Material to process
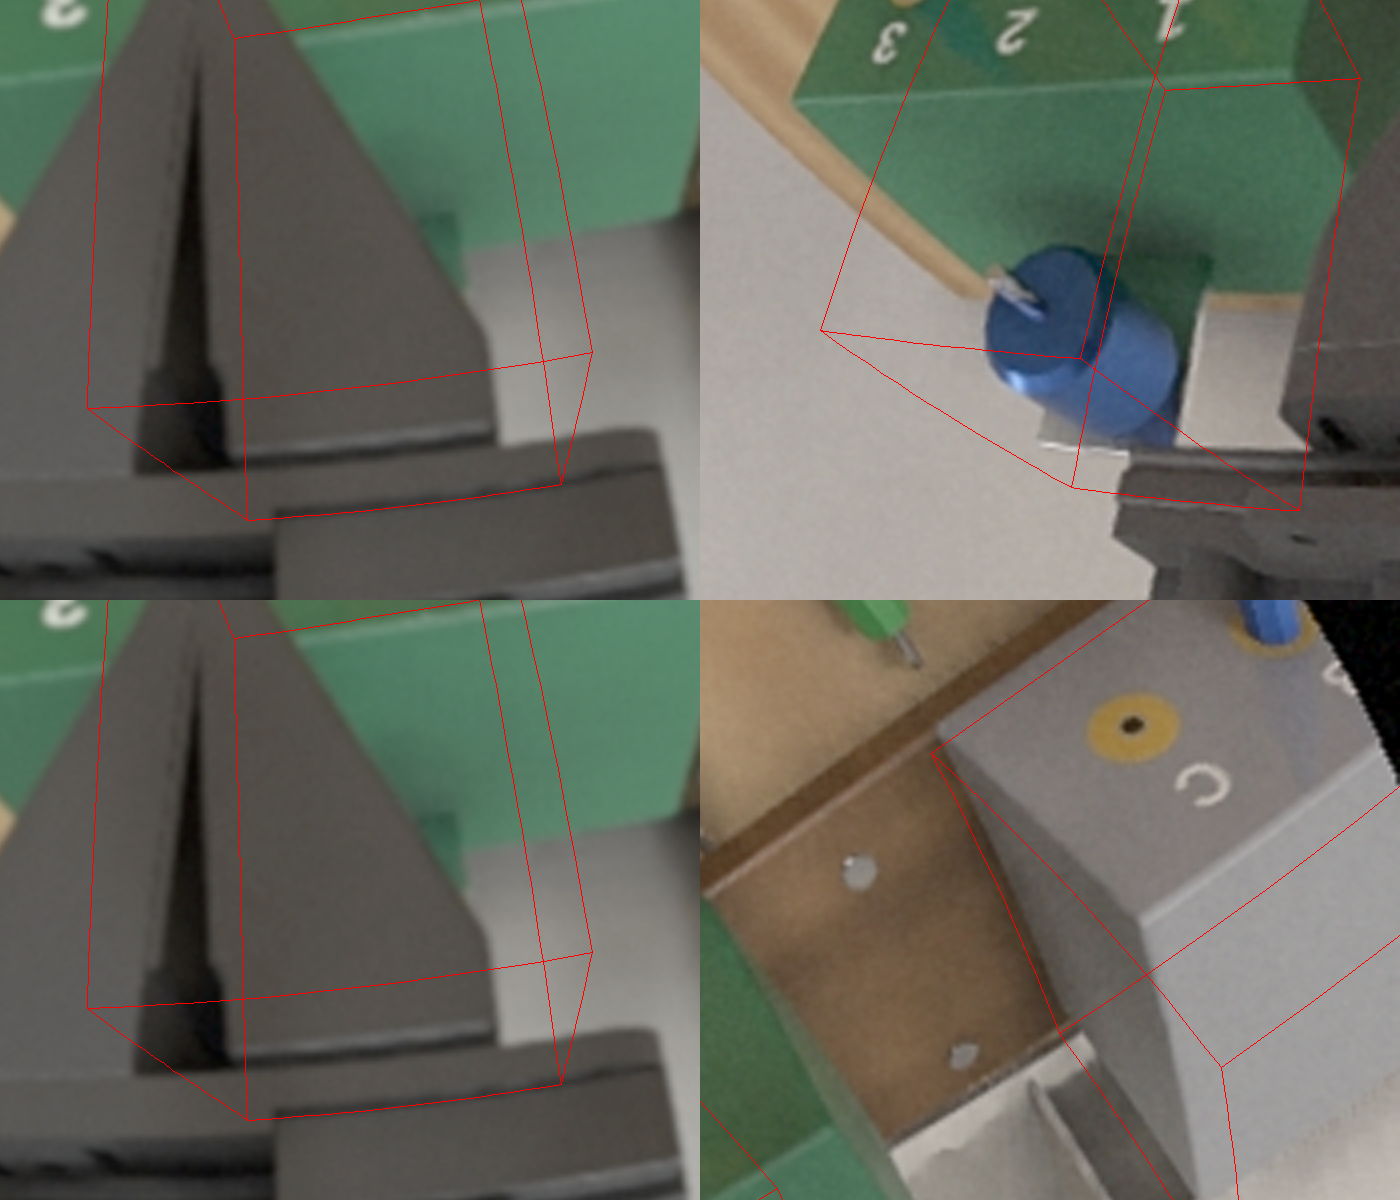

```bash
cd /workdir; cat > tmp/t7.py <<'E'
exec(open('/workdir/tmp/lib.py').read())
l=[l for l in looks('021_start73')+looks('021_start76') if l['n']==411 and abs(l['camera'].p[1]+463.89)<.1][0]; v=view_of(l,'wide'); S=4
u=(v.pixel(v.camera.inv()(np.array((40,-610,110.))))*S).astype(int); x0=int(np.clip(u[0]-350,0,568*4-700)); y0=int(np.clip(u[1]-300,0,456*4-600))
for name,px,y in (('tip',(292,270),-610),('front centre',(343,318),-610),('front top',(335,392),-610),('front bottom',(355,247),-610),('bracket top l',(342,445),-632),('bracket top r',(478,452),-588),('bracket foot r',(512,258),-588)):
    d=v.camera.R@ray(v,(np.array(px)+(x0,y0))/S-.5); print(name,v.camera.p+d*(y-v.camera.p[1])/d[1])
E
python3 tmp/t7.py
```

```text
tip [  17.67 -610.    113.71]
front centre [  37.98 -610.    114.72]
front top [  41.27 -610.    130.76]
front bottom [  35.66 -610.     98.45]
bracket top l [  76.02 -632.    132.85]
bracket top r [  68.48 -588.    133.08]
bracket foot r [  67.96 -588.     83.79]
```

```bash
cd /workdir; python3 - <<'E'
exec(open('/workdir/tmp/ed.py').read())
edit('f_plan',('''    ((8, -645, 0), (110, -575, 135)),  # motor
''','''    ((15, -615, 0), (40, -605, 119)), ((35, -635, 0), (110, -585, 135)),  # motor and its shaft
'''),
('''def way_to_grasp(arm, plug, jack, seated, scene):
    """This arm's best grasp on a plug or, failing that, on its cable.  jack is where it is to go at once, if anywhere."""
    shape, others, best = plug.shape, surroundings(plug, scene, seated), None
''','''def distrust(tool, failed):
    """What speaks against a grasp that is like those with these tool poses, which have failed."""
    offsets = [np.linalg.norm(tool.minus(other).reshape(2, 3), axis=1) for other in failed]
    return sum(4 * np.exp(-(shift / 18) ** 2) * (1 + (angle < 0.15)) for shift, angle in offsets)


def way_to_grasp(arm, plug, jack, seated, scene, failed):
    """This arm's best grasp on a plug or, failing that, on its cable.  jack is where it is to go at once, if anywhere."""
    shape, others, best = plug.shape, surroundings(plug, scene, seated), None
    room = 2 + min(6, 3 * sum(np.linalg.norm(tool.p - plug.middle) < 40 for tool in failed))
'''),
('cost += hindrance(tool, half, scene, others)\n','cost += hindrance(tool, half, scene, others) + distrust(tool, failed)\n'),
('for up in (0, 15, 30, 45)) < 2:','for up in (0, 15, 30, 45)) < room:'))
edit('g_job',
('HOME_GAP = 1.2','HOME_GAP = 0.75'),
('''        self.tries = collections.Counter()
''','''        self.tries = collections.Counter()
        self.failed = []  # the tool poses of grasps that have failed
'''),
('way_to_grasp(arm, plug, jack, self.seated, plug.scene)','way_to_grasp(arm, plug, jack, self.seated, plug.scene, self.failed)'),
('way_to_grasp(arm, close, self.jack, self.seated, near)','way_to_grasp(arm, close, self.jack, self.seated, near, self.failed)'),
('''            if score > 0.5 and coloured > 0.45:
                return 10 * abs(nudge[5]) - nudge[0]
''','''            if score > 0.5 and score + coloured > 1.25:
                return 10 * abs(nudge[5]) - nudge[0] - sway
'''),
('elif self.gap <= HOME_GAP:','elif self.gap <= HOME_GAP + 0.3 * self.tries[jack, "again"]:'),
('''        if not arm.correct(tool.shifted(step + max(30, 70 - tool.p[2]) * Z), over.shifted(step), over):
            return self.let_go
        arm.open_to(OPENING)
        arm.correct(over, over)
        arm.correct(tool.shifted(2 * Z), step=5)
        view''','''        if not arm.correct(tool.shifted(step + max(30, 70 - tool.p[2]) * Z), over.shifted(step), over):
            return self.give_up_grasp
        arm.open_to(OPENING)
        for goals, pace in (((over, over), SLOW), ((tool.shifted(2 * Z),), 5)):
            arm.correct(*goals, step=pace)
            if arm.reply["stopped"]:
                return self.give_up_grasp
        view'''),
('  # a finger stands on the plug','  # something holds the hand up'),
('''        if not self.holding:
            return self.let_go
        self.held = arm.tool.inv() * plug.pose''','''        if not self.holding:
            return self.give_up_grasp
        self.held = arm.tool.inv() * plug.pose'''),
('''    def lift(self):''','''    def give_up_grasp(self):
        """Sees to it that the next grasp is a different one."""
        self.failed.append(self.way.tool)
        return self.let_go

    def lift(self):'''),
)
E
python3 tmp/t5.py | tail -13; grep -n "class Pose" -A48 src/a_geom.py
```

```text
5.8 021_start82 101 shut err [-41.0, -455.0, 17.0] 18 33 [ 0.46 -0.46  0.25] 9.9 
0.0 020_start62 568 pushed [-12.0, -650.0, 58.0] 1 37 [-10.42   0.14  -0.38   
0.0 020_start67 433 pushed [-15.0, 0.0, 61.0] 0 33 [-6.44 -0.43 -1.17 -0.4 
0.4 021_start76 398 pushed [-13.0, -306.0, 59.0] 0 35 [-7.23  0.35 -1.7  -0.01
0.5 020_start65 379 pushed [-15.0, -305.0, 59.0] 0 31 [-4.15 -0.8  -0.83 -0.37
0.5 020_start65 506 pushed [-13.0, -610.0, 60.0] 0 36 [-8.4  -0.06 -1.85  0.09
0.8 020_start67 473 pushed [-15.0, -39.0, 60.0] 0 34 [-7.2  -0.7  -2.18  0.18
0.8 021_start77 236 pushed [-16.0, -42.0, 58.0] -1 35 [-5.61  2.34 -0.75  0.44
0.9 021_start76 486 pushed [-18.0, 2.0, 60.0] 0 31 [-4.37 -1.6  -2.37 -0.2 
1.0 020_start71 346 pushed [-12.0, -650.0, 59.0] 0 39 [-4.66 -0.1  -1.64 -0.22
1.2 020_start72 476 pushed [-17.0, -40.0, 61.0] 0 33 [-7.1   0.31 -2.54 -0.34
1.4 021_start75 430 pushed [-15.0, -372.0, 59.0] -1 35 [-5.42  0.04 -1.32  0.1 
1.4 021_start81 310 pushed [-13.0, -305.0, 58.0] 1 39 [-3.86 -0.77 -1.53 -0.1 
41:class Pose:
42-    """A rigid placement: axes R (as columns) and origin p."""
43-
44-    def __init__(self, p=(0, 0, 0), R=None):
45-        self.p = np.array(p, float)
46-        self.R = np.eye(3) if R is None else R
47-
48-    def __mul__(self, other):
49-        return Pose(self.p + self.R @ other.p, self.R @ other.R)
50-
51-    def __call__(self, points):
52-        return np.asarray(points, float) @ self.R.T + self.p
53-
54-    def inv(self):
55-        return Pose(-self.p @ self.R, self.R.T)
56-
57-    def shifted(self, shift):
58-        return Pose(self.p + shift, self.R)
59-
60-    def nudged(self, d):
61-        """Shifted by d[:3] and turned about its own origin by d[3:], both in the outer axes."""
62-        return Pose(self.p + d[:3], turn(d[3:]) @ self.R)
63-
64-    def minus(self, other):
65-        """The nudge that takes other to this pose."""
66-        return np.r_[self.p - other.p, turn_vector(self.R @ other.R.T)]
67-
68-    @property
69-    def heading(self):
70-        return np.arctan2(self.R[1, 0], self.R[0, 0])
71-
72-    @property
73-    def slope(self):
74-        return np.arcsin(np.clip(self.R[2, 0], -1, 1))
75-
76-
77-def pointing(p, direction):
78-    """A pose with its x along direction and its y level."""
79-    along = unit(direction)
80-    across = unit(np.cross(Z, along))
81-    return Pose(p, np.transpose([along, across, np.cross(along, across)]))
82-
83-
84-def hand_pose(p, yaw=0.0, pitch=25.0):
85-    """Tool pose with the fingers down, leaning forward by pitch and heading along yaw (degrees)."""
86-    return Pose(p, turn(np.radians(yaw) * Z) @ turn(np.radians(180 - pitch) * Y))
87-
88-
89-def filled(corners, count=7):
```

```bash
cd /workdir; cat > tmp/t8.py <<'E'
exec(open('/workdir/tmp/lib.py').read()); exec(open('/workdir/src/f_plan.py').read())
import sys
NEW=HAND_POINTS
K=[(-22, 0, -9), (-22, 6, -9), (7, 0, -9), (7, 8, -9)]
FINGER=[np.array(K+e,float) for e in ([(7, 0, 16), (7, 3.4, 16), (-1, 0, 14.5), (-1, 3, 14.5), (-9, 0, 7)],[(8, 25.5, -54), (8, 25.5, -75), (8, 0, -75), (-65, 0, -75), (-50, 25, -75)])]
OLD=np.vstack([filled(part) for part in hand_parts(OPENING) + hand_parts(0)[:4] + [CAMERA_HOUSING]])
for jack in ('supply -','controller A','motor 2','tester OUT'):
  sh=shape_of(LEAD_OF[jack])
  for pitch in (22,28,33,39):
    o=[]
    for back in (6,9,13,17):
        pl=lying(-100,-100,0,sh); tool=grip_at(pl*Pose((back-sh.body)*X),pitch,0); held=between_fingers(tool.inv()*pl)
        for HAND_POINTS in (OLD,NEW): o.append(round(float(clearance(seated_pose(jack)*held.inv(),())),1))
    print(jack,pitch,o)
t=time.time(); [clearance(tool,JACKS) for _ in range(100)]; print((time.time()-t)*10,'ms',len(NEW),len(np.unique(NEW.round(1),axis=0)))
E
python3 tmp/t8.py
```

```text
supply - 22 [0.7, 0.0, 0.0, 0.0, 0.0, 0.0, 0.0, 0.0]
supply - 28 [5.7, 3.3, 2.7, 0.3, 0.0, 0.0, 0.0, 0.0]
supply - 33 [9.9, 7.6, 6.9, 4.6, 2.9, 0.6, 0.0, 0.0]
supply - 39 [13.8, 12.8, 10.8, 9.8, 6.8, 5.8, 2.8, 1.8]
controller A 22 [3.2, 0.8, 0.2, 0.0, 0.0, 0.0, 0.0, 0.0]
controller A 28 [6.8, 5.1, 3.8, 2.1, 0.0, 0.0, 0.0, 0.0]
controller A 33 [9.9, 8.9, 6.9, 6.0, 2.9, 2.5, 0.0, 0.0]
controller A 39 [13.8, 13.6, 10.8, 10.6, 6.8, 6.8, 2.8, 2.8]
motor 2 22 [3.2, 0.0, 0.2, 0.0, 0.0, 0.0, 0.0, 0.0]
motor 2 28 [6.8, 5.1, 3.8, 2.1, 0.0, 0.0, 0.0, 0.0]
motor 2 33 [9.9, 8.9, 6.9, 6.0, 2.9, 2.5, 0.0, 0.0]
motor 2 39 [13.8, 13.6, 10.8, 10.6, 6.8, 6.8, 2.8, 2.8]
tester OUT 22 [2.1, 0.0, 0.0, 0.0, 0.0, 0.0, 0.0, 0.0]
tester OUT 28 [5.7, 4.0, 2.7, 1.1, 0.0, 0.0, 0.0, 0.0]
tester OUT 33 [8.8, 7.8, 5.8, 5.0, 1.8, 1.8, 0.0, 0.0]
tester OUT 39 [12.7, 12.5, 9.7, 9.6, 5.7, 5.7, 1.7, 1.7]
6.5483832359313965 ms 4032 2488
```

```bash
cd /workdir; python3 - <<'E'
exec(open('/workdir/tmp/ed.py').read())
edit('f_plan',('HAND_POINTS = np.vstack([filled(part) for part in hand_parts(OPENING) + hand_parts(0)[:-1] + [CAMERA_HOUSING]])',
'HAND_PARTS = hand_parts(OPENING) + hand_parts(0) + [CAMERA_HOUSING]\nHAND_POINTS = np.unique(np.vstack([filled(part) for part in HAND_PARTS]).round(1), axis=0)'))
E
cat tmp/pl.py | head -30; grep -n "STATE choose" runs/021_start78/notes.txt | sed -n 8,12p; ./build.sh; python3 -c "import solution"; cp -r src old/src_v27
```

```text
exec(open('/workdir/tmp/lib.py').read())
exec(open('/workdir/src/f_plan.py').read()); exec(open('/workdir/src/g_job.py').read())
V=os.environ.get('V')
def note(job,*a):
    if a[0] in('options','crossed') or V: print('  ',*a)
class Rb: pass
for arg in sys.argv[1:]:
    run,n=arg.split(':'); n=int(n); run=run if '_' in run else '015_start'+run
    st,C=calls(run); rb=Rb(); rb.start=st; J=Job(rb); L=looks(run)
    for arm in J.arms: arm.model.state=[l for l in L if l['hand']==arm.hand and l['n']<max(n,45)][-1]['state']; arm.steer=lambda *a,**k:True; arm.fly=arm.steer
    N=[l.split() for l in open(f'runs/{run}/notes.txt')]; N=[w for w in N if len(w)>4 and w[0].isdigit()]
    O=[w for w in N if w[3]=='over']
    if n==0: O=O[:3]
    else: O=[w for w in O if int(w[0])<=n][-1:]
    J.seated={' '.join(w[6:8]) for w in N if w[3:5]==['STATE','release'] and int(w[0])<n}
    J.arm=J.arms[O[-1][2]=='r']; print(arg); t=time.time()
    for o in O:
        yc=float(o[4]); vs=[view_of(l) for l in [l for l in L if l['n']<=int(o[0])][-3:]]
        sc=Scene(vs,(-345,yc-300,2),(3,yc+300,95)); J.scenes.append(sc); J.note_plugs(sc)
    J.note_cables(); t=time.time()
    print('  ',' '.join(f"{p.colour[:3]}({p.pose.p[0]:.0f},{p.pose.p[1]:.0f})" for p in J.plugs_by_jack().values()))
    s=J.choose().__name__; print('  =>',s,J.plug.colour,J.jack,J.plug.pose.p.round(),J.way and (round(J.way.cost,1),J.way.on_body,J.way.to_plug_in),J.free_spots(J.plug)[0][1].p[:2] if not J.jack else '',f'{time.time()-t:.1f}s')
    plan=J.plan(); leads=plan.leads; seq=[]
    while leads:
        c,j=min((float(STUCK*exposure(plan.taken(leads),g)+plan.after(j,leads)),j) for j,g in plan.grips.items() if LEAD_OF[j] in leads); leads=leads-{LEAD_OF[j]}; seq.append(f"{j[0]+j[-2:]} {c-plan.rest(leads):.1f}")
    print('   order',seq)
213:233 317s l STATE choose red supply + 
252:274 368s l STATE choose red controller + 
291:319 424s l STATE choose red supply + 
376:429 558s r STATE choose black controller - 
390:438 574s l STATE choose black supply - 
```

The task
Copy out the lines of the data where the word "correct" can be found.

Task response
('''        if not arm.correct(tool.shifted(step + max(30, 70 - tool.p[2]) * Z), over.shifted(step), over):
        arm.correct(over, over)
        arm.correct(tool.shifted(2 * Z), step=5)
        view''','''        if not arm.correct(tool.shifted(step + max(30, 70 - tool.p[2]) * Z), over.shifted(step), over):
            arm.correct(*goals, step=pace)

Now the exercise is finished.